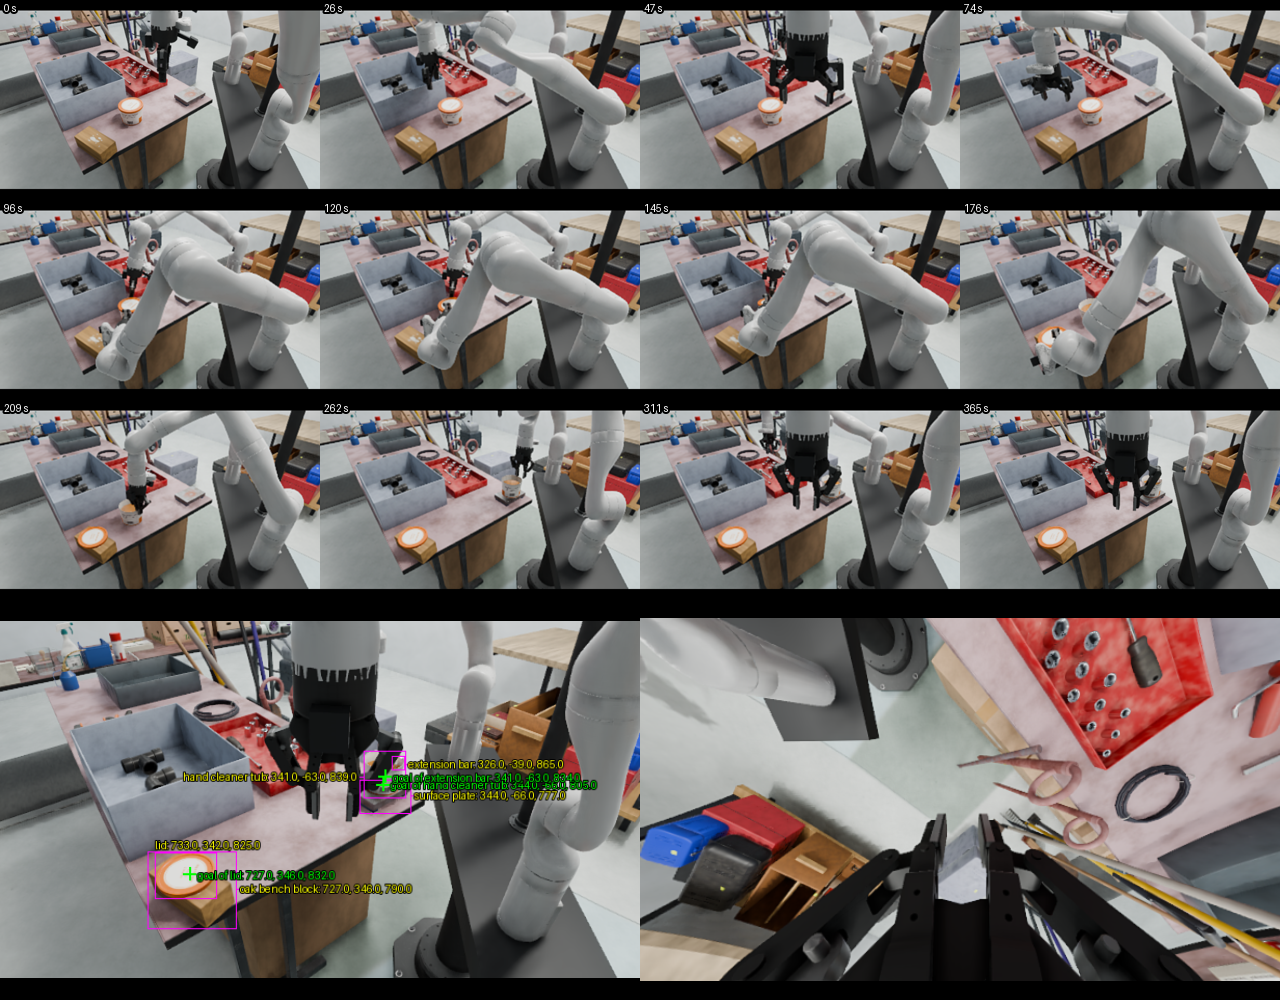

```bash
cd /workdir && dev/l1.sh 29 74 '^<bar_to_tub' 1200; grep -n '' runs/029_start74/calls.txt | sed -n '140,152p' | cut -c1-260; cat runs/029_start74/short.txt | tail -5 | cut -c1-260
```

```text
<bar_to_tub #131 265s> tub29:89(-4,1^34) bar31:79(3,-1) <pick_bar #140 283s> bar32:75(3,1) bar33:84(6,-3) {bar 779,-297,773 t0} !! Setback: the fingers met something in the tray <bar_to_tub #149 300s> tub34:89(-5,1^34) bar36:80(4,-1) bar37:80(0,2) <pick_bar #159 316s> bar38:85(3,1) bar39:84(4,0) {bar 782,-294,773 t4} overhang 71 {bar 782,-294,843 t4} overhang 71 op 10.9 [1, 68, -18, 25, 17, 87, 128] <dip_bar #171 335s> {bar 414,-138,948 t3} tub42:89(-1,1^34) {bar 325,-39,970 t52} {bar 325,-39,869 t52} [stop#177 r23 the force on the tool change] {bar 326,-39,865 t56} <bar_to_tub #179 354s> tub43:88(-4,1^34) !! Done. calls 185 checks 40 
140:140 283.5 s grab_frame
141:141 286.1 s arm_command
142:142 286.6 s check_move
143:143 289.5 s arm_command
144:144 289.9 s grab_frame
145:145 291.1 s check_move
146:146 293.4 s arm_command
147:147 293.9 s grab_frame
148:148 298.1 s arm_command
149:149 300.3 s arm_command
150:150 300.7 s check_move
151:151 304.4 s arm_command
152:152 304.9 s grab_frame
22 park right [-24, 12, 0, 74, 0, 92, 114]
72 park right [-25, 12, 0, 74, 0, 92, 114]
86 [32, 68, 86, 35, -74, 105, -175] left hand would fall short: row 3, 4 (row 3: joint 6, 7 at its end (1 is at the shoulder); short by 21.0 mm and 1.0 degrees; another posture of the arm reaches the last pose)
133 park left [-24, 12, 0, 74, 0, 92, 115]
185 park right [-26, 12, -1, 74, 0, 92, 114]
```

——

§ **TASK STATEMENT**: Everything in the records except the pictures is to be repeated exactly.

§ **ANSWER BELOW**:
```bash
cd /workdir && dev/l1.sh 29 74 '^<bar_to_tub' 1200; grep -n '' runs/029_start74/calls.txt | sed -n '140,152p' | cut -c1-260; cat runs/029_start74/short.txt | tail -5 | cut -c1-260
```

```text
<bar_to_tub #131 265s> tub29:89(-4,1^34) bar31:79(3,-1) <pick_bar #140 283s> bar32:75(3,1) bar33:84(6,-3) {bar 779,-297,773 t0} !! Setback: the fingers met something in the tray <bar_to_tub #149 300s> tub34:89(-5,1^34) bar36:80(4,-1) bar37:80(0,2) <pick_bar #159 316s> bar38:85(3,1) bar39:84(4,0) {bar 782,-294,773 t4} overhang 71 {bar 782,-294,843 t4} overhang 71 op 10.9 [1, 68, -18, 25, 17, 87, 128] <dip_bar #171 335s> {bar 414,-138,948 t3} tub42:89(-1,1^34) {bar 325,-39,970 t52} {bar 325,-39,869 t52} [stop#177 r23 the force on the tool change] {bar 326,-39,865 t56} <bar_to_tub #179 354s> tub43:88(-4,1^34) !! Done. calls 185 checks 40 
140:140 283.5 s grab_frame
141:141 286.1 s arm_command
142:142 286.6 s check_move
143:143 289.5 s arm_command
144:144 289.9 s grab_frame
145:145 291.1 s check_move
146:146 293.4 s arm_command
147:147 293.9 s grab_frame
148:148 298.1 s arm_command
149:149 300.3 s arm_command
150:150 300.7 s check_move
151:151 304.4 s arm_command
152:152 304.9 s grab_frame
22 park right [-24, 12, 0, 74, 0, 92, 114]
72 park right [-25, 12, 0, 74, 0, 92, 114]
86 [32, 68, 86, 35, -74, 105, -175] left hand would fall short: row 3, 4 (row 3: joint 6, 7 at its end (1 is at the shoulder); short by 21.0 mm and 1.0 degrees; another posture of the arm reaches the last pose)
133 park left [-24, 12, 0, 74, 0, 92, 115]
185 park right [-26, 12, -1, 74, 0, 92, 114]
```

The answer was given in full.